Thank you Dr. for this information and your phone number. It's important to me especially as regards to antibiotic use. Due to FM chronic epstein barr so and so forth I experience infections while an antibiotic helps clear up an infection, time after time it leaves me "feeling" worse, completely debilitated for weeks on end and depressed as in chemical depression - every single time I take antibiotics this occurs.

I have joint pain in wrists, hips, shoulders, hands - all mostly left side. I get migraines for which I take Imitrex 100mg. I have depression for which I take Lexapro 20mg. Been diagnosed with fibromyalgia for which I take darvocet & valium 5mg. I'm a chronically fatigued, sleep disturbed 190 lb. male. My last blood work-up was fairly normal except for high triglicerides & cholesterol for which I take Simvastatin 20mg.

My fibromyalgia & depression is what's bothering me most. Comments?

Dear66:  I'll try to give more details on another clip this week (500 characters is to short). I have to say that the hand an wrist pain is most likely no realted to fibromyalgia (RA?) But you could have both.

Forgot to write that I have Osteo Arthritis. Also, I'm 61 years old.  I was a professional drummer for 30 years. Also have fatty tumors throughout my body, and had a very large one removed (non cancerous) at MD Anderson in 2003 from under my right armpit/chest wall/scapular.

In my younger days, I was twice diagnosed with hypothyroidism.

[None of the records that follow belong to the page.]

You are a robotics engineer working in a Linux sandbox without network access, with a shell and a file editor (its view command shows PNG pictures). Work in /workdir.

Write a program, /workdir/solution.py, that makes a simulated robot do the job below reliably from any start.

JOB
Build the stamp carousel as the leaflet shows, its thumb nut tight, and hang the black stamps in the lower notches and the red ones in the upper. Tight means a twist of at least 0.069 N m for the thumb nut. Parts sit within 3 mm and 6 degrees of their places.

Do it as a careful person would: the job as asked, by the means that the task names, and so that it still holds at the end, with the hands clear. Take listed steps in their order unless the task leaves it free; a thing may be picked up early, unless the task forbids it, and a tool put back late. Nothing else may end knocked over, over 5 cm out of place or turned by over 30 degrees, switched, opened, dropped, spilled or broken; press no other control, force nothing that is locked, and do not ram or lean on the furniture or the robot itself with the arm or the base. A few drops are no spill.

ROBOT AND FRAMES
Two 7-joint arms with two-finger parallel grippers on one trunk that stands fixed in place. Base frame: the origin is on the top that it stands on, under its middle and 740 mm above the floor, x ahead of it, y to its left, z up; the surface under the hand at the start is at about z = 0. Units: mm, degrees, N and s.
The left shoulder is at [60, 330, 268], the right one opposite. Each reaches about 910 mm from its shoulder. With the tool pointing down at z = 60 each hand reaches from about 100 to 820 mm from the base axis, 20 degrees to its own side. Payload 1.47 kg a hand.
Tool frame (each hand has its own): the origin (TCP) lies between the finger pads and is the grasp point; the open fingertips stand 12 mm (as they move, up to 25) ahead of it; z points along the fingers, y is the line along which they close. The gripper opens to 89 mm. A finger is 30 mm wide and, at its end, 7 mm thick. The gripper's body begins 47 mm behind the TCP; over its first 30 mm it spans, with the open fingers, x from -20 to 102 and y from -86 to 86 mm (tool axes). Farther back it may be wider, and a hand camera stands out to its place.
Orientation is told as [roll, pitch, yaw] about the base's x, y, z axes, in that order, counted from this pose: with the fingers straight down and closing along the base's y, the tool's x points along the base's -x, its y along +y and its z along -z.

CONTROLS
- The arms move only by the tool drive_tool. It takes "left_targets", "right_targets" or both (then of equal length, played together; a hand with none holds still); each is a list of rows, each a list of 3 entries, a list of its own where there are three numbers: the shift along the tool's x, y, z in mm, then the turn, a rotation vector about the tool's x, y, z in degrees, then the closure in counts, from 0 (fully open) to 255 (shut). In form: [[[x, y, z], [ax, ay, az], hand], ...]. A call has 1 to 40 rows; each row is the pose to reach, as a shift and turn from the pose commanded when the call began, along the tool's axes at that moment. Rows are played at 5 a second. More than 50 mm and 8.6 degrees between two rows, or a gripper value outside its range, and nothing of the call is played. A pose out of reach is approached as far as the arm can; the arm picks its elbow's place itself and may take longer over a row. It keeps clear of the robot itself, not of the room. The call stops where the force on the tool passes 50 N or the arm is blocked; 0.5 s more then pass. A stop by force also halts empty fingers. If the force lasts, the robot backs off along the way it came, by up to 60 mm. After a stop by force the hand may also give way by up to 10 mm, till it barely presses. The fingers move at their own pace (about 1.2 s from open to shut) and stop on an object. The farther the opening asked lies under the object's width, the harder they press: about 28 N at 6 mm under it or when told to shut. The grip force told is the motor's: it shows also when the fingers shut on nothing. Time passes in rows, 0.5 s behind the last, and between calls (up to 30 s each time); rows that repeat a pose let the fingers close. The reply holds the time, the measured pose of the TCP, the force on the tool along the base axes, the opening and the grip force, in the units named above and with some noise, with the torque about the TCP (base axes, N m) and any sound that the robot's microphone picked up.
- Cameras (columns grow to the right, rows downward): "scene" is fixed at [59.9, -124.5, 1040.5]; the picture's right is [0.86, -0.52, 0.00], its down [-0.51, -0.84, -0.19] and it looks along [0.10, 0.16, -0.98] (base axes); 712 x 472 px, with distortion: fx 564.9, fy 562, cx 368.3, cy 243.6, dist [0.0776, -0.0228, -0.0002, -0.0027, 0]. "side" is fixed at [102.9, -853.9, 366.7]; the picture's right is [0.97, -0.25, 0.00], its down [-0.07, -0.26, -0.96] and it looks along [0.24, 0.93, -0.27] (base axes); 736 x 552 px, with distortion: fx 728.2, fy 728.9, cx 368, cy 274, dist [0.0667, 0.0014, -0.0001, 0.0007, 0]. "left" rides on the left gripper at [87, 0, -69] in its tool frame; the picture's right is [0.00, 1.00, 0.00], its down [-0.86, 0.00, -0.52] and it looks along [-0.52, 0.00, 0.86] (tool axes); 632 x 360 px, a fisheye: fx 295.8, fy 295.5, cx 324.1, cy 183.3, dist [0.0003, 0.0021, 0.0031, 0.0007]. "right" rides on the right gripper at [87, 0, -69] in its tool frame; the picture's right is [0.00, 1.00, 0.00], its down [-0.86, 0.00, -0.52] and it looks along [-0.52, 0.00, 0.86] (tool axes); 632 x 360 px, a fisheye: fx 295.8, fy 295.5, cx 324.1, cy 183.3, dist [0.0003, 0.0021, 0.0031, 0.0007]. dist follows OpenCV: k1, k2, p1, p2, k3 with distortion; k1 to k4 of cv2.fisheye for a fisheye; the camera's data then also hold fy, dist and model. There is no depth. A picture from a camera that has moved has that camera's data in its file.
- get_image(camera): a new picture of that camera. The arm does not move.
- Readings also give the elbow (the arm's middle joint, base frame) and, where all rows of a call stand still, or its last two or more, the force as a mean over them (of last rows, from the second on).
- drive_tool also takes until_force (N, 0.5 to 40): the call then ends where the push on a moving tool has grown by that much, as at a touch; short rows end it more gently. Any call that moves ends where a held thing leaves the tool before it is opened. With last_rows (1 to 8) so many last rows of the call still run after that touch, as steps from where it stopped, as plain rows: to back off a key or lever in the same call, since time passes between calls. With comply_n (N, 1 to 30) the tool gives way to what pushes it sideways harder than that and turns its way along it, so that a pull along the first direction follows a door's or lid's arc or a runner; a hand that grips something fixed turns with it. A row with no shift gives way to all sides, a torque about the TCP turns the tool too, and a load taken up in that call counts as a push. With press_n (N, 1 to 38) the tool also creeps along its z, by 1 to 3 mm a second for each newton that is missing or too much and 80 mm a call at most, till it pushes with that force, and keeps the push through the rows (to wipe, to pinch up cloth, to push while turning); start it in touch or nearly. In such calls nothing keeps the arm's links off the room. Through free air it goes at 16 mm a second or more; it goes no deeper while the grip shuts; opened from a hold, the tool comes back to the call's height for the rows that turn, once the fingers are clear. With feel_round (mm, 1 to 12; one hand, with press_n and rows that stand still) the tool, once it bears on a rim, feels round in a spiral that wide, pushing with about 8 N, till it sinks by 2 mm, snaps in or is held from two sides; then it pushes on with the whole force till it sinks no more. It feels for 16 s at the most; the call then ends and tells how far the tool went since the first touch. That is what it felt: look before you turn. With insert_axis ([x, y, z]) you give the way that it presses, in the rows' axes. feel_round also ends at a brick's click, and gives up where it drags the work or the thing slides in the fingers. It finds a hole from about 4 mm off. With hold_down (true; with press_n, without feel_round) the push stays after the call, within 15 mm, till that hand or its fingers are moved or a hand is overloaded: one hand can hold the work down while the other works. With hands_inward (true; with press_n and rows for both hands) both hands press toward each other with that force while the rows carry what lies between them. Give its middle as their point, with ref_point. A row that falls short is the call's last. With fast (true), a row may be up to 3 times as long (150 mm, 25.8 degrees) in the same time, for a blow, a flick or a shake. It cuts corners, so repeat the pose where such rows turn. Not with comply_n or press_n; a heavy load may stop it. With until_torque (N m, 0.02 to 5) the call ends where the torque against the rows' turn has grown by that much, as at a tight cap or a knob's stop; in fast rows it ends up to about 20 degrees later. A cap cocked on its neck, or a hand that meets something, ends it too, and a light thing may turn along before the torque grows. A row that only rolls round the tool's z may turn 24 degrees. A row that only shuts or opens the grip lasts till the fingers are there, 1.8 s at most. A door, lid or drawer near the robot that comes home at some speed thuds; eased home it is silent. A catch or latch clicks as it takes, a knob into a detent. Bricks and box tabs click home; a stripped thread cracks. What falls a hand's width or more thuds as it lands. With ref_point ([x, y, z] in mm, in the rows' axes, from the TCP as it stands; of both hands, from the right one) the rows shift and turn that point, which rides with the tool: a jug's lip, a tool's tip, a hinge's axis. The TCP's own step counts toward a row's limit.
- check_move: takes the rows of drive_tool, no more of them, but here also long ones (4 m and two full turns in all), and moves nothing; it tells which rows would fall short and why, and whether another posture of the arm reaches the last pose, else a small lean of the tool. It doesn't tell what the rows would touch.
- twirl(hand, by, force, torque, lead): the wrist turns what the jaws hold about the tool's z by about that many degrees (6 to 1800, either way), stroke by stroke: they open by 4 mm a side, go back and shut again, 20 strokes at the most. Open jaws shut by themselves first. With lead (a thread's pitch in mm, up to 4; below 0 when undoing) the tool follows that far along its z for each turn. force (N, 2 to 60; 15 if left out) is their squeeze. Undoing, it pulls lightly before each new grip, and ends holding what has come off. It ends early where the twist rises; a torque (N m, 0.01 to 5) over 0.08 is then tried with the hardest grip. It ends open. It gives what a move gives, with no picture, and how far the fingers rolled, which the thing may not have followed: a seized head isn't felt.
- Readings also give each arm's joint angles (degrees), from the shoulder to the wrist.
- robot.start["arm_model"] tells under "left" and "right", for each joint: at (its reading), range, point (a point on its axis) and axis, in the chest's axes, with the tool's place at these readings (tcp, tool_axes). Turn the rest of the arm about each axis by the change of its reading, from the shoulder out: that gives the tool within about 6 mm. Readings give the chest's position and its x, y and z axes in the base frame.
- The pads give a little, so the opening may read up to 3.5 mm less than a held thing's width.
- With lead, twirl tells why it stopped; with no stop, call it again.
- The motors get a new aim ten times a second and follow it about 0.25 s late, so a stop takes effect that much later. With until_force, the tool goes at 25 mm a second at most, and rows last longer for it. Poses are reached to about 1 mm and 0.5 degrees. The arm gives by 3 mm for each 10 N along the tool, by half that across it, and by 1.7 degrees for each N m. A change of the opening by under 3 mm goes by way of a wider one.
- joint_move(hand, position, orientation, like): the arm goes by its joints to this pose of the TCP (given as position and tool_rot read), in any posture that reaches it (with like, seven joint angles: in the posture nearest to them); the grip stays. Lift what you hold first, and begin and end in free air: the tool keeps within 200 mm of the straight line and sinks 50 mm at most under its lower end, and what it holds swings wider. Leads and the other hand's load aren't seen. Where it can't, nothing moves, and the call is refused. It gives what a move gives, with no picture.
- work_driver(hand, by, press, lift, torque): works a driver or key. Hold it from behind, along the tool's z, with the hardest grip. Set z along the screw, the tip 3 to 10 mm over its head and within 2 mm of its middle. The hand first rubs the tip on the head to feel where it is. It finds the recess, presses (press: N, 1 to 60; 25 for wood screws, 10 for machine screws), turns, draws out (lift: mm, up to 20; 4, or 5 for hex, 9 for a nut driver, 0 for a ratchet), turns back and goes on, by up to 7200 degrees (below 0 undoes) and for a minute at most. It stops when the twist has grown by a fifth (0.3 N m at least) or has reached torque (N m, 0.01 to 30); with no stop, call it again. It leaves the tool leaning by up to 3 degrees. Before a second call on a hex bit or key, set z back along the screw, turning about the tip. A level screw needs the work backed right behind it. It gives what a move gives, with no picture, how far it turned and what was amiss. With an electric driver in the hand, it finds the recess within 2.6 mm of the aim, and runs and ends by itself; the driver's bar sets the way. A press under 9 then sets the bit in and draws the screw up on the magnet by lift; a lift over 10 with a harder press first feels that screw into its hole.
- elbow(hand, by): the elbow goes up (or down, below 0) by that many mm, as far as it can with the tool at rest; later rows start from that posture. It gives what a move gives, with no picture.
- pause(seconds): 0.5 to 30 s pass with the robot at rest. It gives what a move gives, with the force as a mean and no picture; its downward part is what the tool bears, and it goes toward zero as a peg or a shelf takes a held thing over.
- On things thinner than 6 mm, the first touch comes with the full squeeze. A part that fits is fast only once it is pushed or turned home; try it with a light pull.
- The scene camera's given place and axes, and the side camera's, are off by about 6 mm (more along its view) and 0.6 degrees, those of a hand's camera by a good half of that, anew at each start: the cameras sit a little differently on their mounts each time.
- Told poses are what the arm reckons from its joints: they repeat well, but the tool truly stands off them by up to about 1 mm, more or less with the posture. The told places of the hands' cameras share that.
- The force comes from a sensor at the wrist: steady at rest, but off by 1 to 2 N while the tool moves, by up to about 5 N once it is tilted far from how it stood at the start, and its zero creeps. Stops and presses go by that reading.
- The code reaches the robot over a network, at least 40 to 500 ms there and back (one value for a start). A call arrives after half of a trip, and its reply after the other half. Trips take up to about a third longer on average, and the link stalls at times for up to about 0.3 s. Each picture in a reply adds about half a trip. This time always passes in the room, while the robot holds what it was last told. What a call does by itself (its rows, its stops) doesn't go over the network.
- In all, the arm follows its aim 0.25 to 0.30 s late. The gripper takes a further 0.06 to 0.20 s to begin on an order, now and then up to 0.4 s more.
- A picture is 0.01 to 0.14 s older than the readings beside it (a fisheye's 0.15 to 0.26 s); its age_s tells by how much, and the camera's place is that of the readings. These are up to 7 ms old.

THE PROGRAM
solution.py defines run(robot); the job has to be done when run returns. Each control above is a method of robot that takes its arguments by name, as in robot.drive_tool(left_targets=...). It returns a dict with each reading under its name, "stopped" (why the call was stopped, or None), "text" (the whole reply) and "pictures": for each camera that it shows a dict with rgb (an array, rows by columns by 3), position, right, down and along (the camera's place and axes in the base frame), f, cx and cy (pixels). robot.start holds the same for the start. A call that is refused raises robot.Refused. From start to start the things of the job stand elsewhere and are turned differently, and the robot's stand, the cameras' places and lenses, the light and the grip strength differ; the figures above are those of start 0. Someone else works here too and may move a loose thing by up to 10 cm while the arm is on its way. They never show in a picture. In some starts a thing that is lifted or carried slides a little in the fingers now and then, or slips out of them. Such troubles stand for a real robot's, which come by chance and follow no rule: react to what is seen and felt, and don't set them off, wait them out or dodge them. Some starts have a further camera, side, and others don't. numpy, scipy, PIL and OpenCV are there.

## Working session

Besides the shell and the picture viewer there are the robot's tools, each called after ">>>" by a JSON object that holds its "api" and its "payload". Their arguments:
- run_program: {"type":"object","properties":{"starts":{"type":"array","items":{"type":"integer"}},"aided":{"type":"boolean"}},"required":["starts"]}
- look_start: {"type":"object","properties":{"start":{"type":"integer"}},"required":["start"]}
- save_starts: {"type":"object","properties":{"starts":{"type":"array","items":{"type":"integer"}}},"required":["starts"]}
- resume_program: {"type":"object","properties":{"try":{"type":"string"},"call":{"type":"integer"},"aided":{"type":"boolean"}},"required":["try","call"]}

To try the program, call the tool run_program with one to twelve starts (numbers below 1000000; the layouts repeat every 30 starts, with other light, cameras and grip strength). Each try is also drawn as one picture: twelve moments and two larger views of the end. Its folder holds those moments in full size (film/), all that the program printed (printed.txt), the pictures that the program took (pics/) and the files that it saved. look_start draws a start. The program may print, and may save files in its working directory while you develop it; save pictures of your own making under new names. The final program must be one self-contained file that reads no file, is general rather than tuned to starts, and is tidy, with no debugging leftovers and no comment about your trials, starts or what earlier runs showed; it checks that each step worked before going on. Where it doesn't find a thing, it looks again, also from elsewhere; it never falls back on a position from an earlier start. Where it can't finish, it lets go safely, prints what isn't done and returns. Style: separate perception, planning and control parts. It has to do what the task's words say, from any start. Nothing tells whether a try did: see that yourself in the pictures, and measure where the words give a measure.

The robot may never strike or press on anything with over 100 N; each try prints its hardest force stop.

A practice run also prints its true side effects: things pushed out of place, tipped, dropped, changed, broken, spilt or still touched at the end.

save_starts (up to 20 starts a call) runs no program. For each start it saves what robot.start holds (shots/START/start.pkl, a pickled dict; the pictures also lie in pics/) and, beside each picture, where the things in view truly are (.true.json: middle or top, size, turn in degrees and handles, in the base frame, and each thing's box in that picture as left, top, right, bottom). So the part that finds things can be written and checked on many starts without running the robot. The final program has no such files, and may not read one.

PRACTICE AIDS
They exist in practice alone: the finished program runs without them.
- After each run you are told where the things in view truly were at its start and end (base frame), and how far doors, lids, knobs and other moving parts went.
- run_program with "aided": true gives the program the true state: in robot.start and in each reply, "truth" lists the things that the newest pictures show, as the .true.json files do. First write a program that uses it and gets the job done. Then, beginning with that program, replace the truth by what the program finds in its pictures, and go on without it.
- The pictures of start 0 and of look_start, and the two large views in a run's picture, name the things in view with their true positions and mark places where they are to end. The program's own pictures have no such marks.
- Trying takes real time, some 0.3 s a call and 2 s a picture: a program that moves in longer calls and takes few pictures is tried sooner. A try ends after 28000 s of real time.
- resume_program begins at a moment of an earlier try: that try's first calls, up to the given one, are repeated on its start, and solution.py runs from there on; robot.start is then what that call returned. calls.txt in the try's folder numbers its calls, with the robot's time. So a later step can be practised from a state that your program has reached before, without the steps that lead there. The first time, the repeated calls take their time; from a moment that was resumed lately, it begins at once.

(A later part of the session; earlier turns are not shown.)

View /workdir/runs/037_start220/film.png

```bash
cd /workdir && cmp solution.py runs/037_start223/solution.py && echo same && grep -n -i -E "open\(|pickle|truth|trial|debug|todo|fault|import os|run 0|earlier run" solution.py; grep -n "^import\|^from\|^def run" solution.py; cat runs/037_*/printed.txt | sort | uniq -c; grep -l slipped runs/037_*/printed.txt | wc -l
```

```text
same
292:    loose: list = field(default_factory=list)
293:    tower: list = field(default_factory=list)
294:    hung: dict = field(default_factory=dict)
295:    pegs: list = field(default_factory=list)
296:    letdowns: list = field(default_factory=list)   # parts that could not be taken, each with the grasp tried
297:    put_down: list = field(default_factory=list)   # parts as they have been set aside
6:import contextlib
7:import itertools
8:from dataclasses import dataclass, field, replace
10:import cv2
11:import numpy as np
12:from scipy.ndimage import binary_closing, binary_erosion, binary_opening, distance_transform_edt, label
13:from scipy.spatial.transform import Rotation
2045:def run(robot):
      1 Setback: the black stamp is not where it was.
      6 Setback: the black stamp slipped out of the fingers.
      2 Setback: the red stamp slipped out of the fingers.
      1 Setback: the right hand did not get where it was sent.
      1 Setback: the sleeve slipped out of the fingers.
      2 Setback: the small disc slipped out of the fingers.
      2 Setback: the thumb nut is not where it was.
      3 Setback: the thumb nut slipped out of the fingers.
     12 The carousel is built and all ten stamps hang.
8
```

All in all, I'm actually in pretty good shape for the shape I'm in - just lots of joint pain/headaches/TMD/depression.

Thanks...

Also, when my family doctor did the "pressure points" testing for possible fibromyalgia, I nearly jumped off the table.

I'll try and set up a clip this week, but I should tell you that if you super stretch the painful sites and take high doses of vit.C, B complex, zinc and protein the pain will increasingly subside.

I like to use Tramadol for pain (It makes some patient's dizzy) but it allows you to stretch and sleep.

Once again the hands and wrists are arthritic not dibromyalgia. best wishes, JS

I suffer from RLS and I noticed that when my iron is low, my RLS symptoms are amplified. Conicidence? Can RLS be in anyway linked to PCOS? I don't want to be a person with many lables. I would like one thing to be the cause of all of them and find one cure and be done with it.

Dear 77: Most women (without polycystic ovaries) complain of low back pain ( "as if I'm going to deliver" ) dark menses, increased achiness of affected sites with menses. Because the empirical use of an antibiotic (choose considering GI bacterial/contaminant) greatly relieves the symptoms in most of these women, normal GI bacterial overgrowth of the endometrium is the suspect.